It was now my turn. I laid before him in brief Mr. Simon's threats and offers, and the whole incident of the bravo, with the subsequent scene at Prestongrange's. Of my first talk, according to promise, I said nothing, nor indeed was it necessary. All the time I was talking Stewart nodded his head like a mechanical figure; and no sooner had my voice ceased, than he opened his mouth and gave me his opinion in two words, dwelling strong on both of them.
"Disappear yourself," said he.
"I do not take you," said I.
"Then I'll carry you there," said he. "By my view of it you're to disappear whatever. O, that's outside debate. The Advocate, who is not without some spunks of a remainder decency, has wrung your life-safe out of Simon and the Duke. He has refused to put you on your trial, and refused to have you killed; and there is the clue to their ill words together, for Simon and the Duke can keep faith with neither friend nor enemy. Ye're not to be tried then, and ye're not to be murdered; but I'm in bitter error if ye're not to be kidnapped and carried away like the Lady Grange. Bet me what ye please - there was their expedient!"
"You make me think," said I, and told him of the whistle and the red-headed retainer, Neil.

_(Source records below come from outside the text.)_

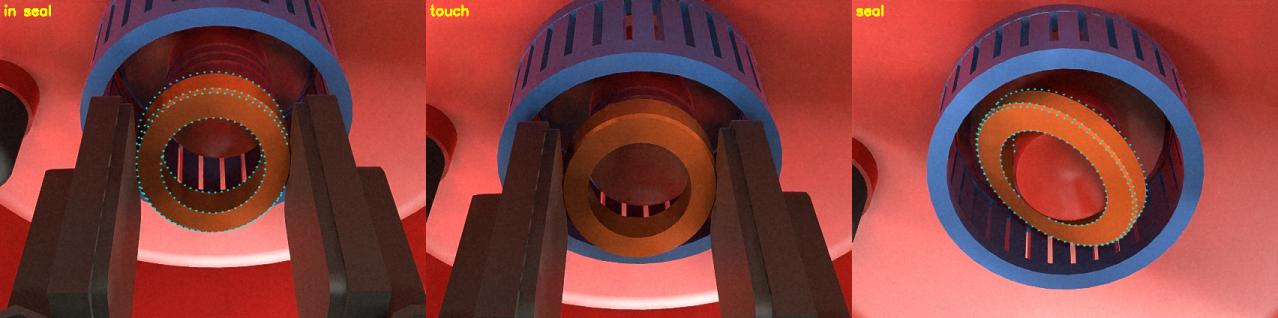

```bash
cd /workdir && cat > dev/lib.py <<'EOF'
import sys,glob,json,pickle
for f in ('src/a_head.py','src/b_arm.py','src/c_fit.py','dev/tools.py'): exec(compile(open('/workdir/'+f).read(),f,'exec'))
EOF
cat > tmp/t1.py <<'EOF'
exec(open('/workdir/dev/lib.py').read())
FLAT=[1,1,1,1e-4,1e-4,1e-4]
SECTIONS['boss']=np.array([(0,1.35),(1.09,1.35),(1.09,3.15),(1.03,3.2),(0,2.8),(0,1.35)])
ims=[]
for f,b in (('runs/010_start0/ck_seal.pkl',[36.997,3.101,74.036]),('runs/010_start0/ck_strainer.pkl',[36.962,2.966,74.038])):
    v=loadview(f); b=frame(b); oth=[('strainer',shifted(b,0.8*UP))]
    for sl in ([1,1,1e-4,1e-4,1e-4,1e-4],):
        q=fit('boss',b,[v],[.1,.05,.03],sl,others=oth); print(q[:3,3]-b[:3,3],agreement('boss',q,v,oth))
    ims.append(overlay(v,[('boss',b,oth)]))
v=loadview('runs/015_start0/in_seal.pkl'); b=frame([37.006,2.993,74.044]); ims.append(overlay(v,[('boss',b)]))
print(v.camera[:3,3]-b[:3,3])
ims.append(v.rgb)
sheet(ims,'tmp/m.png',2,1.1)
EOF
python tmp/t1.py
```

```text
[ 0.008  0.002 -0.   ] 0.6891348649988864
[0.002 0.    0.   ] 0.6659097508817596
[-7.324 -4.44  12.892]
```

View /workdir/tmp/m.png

"Wherever James More is there's one big rogue, never be deceived on that," said he. "His father was none so ill a man, though a kenning on the wrong side of the law, and no friend to my family, that I should waste my breath to be defending him! But as for James he's a brock and a blagyard. I like the appearance of this red-headed Neil as little as yourself. It looks uncanny: fiegh! it smells bad. It was old Lovat that managed the Lady Grange affair; if young Lovat is to handle yours, it'll be all in the family. What's James More in prison for? The same offence: abduction. His men have had practice in the business. He'll be to lend them to be Simon's instruments; and the next thing we'll be hearing, James will have made his peace, or else he'll have escaped; and you'll be in Benbecula or Applecross."
"Ye make a strong case," I admitted.
"And what I want," he resumed, "is that you should disappear yourself ere they can get their hands upon ye. Lie quiet until just before the trial, and spring upon them at the last of it when they'll be looking for you least. This is always supposing Mr. Balfour, that your evidence is worth so very great a measure of both risk and fash."
"I will tell you one thing," said I. "I saw the murderer and it was not Alan."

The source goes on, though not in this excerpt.